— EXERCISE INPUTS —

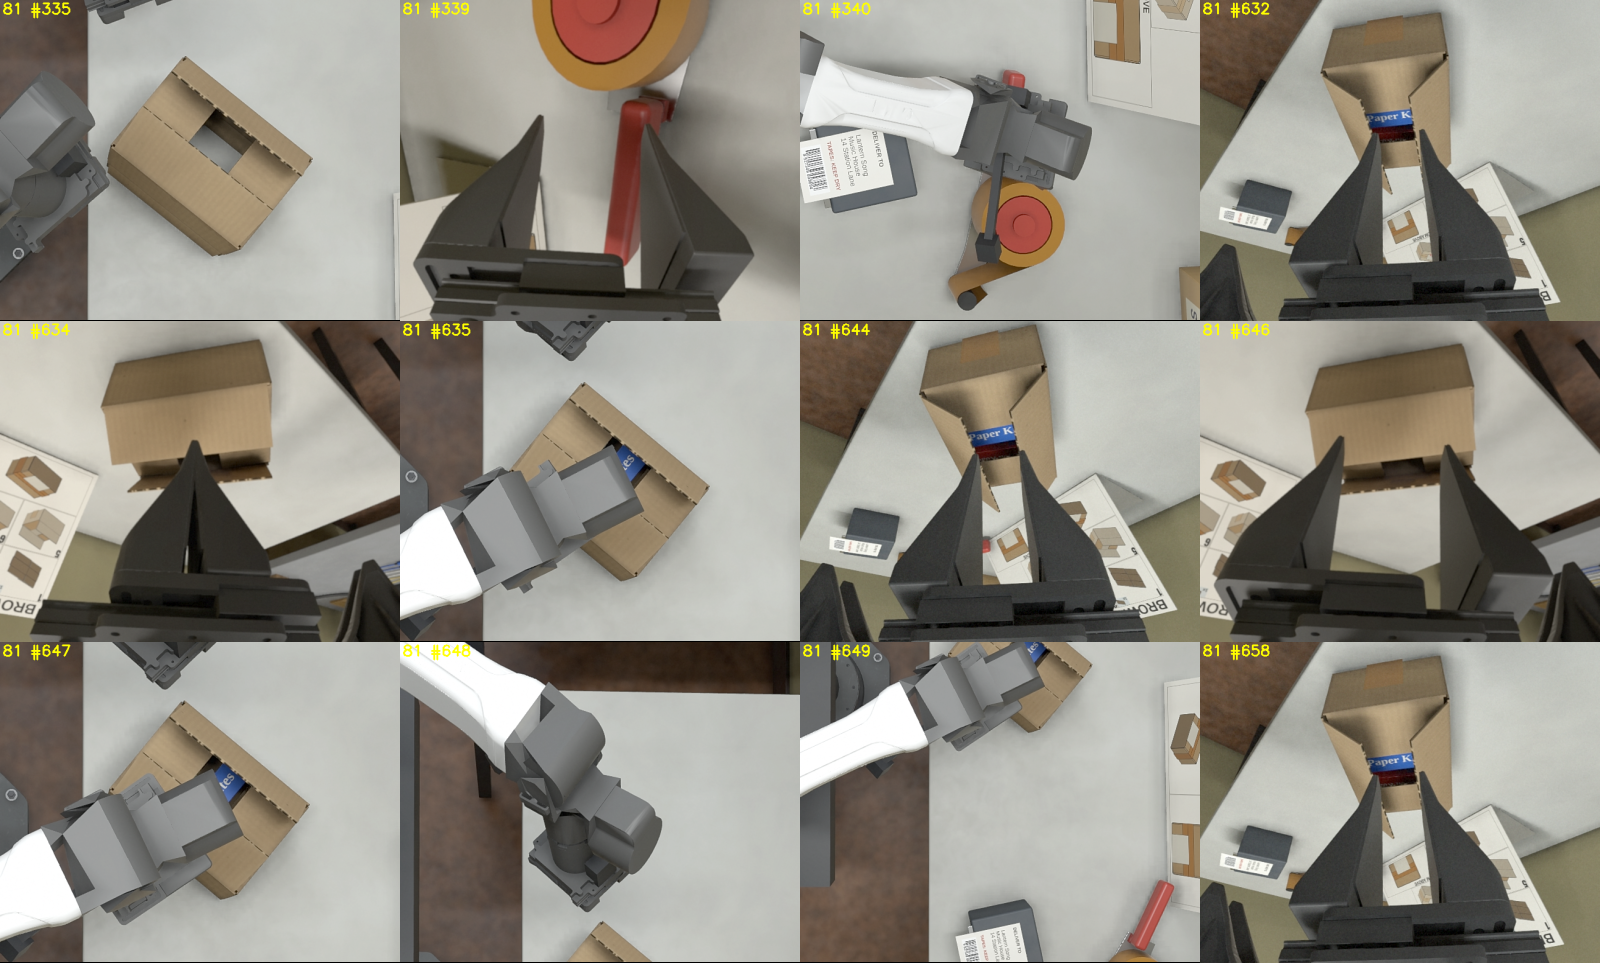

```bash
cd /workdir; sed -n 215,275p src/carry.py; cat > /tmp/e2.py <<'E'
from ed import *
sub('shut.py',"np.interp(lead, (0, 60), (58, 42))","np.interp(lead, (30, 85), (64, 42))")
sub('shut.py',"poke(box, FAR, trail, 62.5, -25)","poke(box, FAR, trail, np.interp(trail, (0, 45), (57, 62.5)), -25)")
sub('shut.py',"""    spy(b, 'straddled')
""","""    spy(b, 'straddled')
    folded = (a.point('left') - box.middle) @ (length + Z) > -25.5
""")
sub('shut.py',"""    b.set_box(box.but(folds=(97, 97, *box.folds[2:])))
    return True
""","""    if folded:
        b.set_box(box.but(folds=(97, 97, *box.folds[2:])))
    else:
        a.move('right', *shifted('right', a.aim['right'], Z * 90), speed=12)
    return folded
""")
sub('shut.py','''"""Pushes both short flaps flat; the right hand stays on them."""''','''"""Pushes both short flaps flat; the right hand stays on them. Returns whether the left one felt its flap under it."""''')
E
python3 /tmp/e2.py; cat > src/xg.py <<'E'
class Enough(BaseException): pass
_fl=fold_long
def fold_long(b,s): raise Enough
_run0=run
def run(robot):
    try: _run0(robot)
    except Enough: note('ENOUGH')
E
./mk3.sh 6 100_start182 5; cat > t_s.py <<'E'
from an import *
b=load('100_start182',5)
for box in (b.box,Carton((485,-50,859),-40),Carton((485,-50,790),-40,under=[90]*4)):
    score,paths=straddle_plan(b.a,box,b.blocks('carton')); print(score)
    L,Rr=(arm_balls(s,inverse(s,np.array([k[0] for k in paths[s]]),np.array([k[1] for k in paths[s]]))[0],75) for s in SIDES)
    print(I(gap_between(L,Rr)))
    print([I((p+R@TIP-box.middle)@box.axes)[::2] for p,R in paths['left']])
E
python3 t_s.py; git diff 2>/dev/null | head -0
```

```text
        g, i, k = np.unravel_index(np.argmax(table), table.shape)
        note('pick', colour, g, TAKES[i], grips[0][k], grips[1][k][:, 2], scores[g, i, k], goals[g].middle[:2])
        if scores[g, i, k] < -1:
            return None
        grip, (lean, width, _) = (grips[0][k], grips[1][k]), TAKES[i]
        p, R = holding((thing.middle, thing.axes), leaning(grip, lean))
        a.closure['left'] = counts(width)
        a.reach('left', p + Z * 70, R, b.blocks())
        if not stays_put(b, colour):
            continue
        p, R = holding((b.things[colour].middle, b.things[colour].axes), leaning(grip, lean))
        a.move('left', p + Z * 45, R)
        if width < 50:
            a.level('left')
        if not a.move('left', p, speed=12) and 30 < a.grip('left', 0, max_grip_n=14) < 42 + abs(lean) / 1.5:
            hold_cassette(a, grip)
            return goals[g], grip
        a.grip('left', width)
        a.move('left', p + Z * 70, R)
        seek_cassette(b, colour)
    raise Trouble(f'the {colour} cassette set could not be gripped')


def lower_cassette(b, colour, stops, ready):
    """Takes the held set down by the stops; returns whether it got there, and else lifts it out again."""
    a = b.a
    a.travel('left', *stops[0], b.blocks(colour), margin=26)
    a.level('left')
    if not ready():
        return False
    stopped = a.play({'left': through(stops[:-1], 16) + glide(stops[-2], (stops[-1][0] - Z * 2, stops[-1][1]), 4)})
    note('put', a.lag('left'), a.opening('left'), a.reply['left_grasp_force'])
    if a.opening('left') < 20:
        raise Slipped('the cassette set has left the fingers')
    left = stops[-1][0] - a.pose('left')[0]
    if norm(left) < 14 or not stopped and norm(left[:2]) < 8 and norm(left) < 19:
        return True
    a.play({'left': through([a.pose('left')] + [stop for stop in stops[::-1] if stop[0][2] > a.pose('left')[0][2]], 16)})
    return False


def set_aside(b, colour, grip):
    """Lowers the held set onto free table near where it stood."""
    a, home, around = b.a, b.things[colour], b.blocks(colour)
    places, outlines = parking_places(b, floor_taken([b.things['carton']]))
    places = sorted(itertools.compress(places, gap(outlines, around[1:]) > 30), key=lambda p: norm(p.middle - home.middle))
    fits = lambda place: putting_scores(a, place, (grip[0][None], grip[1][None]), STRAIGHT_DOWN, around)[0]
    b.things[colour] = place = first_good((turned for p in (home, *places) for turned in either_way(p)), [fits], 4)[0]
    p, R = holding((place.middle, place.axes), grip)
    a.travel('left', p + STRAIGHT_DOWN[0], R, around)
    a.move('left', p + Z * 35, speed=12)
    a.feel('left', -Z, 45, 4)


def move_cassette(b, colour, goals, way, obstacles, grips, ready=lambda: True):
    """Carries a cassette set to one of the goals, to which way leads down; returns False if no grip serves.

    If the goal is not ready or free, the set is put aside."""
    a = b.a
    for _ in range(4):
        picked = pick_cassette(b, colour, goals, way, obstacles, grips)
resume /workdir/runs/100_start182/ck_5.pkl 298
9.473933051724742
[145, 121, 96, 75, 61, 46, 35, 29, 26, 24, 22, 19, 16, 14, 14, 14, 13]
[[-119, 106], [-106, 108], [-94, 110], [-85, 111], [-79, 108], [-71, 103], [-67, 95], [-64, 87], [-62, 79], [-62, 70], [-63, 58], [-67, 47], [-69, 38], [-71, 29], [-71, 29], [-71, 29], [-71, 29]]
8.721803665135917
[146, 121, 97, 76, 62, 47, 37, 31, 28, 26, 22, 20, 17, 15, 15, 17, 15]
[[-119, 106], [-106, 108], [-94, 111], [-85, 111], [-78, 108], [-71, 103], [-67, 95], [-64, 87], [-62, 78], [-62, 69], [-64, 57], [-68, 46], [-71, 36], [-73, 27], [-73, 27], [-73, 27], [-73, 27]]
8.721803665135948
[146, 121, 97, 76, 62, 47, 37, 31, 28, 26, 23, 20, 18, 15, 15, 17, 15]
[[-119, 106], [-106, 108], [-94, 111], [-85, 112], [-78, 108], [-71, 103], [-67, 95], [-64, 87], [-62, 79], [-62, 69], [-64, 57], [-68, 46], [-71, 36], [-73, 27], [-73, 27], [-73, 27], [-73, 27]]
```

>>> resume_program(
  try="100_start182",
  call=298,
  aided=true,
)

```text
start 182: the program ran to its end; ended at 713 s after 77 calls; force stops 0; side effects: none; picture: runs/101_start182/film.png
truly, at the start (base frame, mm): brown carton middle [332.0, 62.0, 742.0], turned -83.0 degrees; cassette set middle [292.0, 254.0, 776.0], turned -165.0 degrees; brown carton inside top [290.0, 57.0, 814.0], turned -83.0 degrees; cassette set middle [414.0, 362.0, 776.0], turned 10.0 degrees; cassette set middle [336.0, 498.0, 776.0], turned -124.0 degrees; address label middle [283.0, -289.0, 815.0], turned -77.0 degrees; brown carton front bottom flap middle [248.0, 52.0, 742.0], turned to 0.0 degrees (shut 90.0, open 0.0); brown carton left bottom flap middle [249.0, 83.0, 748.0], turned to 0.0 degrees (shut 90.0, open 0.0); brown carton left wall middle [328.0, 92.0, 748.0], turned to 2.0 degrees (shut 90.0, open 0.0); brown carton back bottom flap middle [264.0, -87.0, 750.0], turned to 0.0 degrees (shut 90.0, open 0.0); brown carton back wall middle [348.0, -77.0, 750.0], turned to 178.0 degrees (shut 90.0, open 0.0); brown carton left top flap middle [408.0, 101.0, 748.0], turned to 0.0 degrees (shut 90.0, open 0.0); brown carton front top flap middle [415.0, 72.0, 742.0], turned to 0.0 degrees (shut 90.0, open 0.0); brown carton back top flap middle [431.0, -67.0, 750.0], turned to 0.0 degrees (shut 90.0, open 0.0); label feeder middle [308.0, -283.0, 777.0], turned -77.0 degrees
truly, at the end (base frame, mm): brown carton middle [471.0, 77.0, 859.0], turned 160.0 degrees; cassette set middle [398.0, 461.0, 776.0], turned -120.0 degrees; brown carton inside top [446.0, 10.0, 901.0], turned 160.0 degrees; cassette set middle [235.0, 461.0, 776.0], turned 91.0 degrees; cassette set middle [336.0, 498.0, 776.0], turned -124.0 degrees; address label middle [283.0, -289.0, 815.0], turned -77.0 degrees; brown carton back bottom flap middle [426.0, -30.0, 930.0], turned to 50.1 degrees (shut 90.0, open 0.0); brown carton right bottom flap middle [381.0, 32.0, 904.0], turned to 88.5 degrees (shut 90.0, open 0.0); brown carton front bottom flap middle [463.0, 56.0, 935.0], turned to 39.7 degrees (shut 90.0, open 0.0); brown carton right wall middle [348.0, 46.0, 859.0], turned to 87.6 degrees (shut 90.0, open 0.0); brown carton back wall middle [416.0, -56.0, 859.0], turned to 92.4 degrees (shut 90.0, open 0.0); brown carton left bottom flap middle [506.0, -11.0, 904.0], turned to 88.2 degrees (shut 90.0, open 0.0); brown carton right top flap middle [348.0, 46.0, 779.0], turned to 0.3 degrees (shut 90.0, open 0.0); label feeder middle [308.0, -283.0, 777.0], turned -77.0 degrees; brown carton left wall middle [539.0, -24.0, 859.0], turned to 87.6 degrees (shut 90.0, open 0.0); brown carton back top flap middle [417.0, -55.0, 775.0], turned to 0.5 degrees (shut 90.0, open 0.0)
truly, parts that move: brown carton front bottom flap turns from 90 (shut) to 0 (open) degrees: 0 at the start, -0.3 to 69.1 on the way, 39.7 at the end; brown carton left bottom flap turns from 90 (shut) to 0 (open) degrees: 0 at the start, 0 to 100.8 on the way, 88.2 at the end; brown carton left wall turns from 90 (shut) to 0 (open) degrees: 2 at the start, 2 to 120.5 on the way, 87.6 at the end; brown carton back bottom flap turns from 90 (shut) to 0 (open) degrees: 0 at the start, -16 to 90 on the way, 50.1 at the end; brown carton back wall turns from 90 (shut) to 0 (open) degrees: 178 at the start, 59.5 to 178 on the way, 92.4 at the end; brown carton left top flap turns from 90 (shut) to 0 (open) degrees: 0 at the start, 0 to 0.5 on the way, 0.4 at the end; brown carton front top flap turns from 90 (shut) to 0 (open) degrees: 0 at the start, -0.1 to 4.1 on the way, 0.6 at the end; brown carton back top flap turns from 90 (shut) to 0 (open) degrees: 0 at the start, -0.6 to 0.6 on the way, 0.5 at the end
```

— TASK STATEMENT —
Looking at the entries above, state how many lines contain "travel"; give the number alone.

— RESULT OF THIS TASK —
2